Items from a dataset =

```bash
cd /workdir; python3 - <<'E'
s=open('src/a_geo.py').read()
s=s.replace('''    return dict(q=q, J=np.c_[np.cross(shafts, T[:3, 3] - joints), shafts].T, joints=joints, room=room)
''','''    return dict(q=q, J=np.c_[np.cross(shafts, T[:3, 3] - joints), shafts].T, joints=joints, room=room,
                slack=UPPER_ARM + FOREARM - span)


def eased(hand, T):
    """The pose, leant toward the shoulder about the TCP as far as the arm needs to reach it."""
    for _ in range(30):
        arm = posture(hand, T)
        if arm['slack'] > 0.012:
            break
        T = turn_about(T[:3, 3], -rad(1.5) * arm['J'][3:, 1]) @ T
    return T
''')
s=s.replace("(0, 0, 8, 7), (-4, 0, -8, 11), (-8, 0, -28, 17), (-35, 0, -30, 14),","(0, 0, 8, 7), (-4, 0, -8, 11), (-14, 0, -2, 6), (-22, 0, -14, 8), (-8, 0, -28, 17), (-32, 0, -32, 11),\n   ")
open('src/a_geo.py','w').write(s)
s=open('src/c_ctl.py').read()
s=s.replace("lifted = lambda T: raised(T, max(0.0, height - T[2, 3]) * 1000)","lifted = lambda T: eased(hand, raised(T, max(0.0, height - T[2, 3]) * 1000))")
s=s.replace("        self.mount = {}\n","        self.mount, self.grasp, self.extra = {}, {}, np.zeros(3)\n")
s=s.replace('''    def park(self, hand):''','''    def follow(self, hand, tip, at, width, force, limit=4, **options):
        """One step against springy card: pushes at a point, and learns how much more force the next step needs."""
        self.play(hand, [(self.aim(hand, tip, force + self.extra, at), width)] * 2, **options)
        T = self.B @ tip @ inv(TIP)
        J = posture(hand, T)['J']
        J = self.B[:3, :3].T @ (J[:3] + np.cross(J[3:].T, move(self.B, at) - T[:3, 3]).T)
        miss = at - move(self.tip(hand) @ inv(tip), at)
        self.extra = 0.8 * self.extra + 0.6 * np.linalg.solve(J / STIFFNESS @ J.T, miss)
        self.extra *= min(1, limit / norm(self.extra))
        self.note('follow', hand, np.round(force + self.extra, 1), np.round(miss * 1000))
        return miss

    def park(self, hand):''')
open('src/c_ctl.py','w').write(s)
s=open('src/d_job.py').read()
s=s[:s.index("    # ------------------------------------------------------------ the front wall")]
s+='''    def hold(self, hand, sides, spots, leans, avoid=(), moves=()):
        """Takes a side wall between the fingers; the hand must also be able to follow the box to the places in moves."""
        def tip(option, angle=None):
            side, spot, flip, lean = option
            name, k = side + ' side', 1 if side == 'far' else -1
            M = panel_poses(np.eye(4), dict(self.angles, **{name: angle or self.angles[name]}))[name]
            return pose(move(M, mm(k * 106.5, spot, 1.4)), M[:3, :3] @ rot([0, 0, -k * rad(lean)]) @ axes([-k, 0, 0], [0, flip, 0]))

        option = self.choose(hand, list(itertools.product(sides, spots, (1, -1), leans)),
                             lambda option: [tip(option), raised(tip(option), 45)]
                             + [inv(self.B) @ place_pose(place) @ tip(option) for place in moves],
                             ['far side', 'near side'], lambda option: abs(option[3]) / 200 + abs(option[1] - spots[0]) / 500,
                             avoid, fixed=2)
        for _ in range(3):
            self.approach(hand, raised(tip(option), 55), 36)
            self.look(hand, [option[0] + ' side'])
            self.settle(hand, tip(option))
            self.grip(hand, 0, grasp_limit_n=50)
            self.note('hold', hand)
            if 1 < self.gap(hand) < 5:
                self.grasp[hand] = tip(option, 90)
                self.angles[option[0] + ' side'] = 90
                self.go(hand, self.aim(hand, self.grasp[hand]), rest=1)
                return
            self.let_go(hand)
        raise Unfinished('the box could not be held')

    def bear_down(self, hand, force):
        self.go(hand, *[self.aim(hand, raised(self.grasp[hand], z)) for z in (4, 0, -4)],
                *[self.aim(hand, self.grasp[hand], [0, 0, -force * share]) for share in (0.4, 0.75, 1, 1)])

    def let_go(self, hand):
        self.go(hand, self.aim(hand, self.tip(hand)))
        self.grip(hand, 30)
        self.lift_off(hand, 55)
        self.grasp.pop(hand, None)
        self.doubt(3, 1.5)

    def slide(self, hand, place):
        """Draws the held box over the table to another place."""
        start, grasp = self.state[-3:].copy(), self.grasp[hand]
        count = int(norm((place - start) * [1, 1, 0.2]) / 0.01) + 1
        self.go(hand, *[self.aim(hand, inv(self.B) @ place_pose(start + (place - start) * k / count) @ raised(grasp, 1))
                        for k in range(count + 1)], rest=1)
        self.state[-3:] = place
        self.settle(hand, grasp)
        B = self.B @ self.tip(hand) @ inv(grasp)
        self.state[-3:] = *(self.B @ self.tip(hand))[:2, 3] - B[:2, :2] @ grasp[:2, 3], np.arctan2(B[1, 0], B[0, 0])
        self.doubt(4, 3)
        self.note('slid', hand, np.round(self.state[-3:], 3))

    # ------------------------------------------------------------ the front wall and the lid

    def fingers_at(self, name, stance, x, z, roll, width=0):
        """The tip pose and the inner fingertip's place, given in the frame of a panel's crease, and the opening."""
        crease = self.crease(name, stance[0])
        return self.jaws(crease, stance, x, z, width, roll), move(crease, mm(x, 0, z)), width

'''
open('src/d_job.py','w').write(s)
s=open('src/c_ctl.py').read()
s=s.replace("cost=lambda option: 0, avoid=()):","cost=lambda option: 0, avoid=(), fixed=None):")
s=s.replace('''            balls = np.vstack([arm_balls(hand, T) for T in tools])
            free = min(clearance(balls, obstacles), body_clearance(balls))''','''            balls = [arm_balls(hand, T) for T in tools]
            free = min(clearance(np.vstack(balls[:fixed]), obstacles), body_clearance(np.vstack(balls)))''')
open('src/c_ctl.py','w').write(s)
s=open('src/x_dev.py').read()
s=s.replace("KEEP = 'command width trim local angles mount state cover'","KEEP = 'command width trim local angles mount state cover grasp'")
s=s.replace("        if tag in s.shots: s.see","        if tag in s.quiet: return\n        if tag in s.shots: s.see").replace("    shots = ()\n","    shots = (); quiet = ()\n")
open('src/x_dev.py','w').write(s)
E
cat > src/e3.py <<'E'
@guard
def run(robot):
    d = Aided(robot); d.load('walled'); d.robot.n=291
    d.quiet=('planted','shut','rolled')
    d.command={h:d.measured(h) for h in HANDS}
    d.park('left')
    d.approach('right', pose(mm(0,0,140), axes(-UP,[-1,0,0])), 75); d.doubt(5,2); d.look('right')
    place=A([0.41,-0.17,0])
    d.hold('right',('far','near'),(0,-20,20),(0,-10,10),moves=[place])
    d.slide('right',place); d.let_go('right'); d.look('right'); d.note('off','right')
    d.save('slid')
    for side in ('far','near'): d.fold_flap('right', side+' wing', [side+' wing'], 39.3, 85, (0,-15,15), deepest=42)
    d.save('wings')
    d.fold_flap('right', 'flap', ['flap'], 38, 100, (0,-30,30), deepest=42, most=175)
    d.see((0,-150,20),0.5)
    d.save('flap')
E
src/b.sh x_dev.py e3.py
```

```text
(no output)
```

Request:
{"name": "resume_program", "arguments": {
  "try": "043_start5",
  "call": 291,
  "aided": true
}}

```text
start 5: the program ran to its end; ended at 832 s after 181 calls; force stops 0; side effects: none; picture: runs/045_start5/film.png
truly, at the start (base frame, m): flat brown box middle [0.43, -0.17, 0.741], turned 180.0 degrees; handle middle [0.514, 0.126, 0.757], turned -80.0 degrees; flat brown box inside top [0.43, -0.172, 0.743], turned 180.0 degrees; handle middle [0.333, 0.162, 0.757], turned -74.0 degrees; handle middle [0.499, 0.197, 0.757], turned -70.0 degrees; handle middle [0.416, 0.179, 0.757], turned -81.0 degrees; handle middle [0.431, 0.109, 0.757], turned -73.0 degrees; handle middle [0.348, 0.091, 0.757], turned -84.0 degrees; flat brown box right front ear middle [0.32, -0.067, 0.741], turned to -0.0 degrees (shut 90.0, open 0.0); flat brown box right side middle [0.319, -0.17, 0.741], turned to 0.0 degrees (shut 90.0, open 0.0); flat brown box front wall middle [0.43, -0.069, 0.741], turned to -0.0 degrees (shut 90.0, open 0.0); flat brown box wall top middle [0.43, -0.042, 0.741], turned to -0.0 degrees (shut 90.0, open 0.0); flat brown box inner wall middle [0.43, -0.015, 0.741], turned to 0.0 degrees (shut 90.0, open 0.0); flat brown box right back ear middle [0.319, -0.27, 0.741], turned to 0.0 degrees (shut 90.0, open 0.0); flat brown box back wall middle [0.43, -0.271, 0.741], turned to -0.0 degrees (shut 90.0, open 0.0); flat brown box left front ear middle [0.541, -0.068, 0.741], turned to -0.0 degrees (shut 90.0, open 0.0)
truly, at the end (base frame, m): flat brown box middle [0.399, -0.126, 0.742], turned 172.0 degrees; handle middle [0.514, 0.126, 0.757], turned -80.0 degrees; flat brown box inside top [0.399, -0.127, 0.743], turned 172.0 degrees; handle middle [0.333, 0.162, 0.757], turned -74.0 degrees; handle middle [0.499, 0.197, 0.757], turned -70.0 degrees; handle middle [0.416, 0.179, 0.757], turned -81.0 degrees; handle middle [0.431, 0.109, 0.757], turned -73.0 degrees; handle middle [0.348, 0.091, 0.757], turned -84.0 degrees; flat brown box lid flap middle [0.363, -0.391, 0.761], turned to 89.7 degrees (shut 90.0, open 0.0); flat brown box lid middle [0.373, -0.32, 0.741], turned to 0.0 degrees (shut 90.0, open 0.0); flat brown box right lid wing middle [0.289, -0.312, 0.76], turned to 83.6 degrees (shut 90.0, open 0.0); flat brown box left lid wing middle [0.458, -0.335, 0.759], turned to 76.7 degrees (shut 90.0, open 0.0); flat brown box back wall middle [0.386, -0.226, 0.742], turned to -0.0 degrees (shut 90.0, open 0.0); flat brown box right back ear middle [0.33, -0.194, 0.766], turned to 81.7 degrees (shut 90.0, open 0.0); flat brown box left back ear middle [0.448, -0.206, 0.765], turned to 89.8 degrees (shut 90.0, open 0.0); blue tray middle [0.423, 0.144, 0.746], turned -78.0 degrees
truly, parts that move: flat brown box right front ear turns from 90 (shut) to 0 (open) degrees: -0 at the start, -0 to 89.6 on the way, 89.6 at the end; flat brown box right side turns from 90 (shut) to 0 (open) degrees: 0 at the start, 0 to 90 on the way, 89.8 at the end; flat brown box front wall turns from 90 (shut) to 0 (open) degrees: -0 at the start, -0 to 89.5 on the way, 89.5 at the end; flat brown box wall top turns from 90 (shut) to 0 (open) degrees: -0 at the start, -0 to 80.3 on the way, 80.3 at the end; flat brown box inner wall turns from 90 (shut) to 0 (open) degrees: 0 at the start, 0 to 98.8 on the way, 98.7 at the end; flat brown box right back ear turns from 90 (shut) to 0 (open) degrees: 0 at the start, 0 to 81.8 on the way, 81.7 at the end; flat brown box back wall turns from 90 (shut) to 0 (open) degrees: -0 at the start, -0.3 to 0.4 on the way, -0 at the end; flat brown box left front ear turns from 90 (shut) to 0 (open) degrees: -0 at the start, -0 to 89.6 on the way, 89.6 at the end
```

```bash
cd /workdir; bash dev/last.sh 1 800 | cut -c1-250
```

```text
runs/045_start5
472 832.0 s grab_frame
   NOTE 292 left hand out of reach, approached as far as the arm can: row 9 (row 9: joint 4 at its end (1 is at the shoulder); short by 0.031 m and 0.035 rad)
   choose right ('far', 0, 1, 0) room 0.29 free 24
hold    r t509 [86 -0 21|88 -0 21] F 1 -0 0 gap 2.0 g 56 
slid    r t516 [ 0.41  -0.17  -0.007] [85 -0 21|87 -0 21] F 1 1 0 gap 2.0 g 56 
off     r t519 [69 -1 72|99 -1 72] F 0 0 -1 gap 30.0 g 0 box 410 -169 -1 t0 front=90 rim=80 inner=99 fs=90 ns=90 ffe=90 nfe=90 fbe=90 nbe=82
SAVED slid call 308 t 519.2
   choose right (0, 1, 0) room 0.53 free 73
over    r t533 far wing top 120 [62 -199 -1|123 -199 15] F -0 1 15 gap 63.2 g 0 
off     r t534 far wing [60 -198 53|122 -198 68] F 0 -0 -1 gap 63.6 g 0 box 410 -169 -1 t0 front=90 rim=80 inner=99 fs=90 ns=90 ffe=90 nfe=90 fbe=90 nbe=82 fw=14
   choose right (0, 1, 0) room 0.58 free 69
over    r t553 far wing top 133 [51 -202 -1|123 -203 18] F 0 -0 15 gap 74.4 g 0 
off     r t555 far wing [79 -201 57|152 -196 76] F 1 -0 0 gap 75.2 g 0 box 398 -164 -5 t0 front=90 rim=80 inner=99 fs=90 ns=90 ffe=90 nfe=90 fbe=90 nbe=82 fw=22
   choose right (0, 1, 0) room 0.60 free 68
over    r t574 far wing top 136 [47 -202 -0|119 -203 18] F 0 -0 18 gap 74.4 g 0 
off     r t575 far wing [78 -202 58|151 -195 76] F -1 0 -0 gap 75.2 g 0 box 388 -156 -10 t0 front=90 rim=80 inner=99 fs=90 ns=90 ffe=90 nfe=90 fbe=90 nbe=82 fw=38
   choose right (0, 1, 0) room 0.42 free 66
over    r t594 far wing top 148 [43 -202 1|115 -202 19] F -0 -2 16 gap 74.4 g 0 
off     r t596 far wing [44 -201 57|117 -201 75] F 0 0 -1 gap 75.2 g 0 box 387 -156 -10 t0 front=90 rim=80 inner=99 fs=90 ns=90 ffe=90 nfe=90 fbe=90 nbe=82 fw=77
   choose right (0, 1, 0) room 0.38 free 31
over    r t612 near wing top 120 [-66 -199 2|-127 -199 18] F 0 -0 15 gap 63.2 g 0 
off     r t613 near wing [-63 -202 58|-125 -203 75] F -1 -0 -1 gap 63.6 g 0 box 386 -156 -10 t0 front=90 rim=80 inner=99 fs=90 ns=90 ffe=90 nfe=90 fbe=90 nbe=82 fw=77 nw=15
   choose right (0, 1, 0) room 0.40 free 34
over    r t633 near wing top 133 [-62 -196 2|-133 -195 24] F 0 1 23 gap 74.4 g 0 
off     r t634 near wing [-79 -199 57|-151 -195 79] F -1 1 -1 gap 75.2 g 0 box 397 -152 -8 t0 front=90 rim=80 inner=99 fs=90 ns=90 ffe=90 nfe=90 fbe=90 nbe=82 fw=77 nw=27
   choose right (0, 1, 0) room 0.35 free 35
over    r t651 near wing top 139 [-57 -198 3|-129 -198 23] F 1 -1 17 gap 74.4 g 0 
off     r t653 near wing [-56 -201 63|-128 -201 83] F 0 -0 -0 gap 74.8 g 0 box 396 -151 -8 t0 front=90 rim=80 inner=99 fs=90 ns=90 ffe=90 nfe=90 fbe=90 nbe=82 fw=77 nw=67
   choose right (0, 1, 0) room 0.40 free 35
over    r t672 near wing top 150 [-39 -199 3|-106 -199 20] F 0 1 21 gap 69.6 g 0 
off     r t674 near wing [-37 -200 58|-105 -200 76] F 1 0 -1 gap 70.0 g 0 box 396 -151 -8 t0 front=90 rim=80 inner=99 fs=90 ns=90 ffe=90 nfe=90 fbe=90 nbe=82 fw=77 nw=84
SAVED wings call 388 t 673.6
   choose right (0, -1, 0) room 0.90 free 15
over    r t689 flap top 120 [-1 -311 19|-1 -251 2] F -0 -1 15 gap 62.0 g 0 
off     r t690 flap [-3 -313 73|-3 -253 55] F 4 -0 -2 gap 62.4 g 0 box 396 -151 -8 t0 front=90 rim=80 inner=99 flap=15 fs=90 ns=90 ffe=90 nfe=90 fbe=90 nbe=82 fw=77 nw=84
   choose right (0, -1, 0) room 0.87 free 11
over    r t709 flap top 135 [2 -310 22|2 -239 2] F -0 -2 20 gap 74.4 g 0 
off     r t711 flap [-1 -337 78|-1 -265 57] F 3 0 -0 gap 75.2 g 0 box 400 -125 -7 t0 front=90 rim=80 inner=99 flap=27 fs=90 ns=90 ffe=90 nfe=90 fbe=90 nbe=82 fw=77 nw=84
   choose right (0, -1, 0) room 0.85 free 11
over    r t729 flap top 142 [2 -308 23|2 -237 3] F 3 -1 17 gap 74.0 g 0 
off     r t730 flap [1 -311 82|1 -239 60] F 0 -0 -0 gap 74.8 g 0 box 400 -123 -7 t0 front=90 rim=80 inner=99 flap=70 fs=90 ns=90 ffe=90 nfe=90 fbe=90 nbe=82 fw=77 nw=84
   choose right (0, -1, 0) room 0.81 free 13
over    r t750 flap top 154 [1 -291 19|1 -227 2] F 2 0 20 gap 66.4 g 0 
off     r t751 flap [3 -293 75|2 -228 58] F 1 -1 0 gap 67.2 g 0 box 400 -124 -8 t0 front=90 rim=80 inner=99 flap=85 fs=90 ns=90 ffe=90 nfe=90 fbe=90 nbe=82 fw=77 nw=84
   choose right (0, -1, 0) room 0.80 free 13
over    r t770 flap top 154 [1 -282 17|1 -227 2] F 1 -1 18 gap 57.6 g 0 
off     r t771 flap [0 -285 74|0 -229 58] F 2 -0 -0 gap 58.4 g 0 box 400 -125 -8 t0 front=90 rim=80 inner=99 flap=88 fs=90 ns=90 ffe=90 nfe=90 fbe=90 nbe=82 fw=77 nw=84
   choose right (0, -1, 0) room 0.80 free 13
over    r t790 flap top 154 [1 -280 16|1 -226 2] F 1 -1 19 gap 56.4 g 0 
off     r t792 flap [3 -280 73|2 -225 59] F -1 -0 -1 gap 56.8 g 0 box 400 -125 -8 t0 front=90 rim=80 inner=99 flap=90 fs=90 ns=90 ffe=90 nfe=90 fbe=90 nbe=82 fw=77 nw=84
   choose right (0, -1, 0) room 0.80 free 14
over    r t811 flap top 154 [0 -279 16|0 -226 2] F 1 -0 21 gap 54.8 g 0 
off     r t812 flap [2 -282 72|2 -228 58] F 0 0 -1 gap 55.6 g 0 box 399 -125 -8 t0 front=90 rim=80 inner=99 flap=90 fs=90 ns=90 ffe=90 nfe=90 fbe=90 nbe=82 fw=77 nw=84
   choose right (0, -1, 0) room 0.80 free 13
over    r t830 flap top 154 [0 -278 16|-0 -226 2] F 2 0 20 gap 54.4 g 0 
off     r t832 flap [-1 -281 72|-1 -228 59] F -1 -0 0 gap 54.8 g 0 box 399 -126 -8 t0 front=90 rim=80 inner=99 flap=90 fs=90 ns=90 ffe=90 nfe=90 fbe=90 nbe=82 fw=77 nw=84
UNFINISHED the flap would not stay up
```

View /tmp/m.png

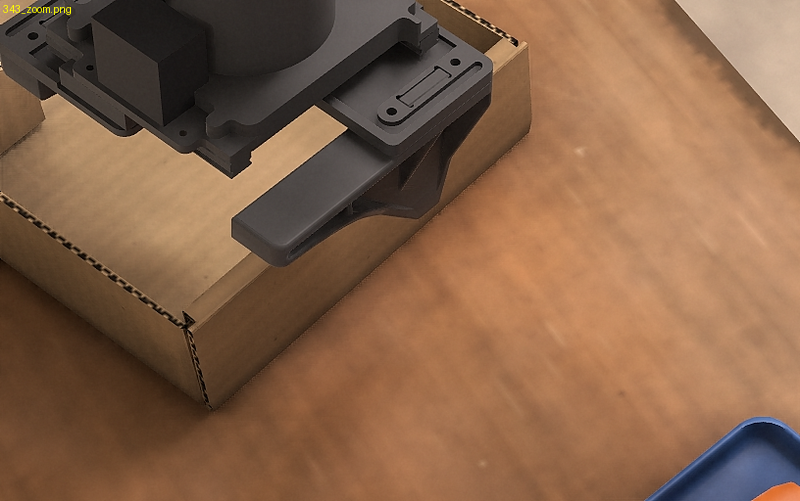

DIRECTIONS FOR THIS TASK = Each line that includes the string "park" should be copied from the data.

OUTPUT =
s=s.replace('''    def park(self, hand):''','''    def follow(self, hand, tip, at, width, force, limit=4, **options):
    def park(self, hand):''')
    d.park('left')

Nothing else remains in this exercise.